L'école enseigne-t-elle l'hétérosexualité? Y apprend-on les bonnes et les mauvaises manières d'être une fille ou un garçon? Dans la cour de récréation comme en classe, les jeunes ont tôt fait de comprendre quels corps, quels comportements et quelles attirances sont admissibles. Et c'est peut-être dans les cours d'éducation à la sexualité que ces messages sont transmis le plus directement. Ce livre passe au crible une culture scolaire qui contribue à reconduire des normes de genre et de sexualité, souvent à son insu. Il montre comment les programmes, les manuels et les pratiques enseignantes peuvent maintenir les élèves dans l'ignorance quant à leur identité et leurs désirs, voire alimenter la violence.

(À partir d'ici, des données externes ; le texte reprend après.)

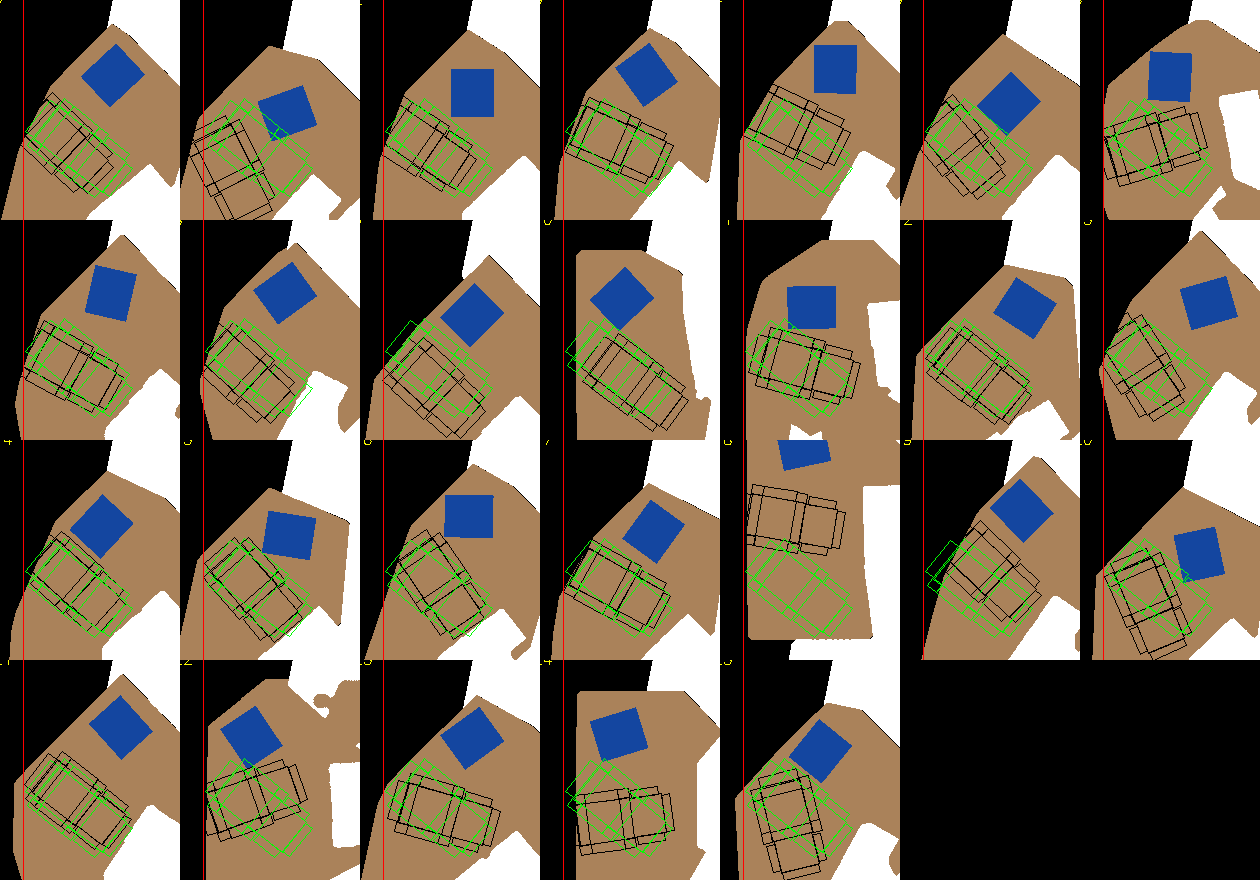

Dressant un portrait sans complaisance de l'éducation à la sexualité en France et au Québec, il propose des pistes d'intervention afin de rendre les contenus scolaires véritablement inclusifs, positifs et antioppressifs.
Auteurice.s:
Gabrielle Richard
Commentaire
Introduction
Après avoir rappelée que des titres tels que " Education affective " ou encore " Education à la santé sexuelle " sont tout sauf neutre idéologiquement parlant, l'autrice déplore le peu de temps consacré au cours liés à la sexualité dans les programmes scolaires. Or, ces horaires restreints sont le terreau d'une éducation qui, loin d'éduquer, permet le renforcement des stéréotypes et autres idées reçues en ce qui concerne le genre. Ainsi Richard avance le fait que cette configuration de l'éducation, dans toute la normativité quelle propose, et bien plus que de ne concerner que les élèves LGBTQIA+, est tout aussi nocive pour les élèves, qu'els soient hétéros ou cis. L'objectif de ce livre est dès lors de dessiner les contours de la pédagogie Française (Quebec + Métropole) et d'en proposer une vision alternative : une pédagogie antioppressive.
Chapitre 1
Posant les premiers jalons de ce qui consituera le coeur du livre, el s'agit pour Richard d'évoquer le sujet de la sexualité de façon générale. S'attachant dans un premier temps à rappeler les définitions de sexe, genre et orientation sexuelles, son premier chapitre progresse doucement vers la sexualité.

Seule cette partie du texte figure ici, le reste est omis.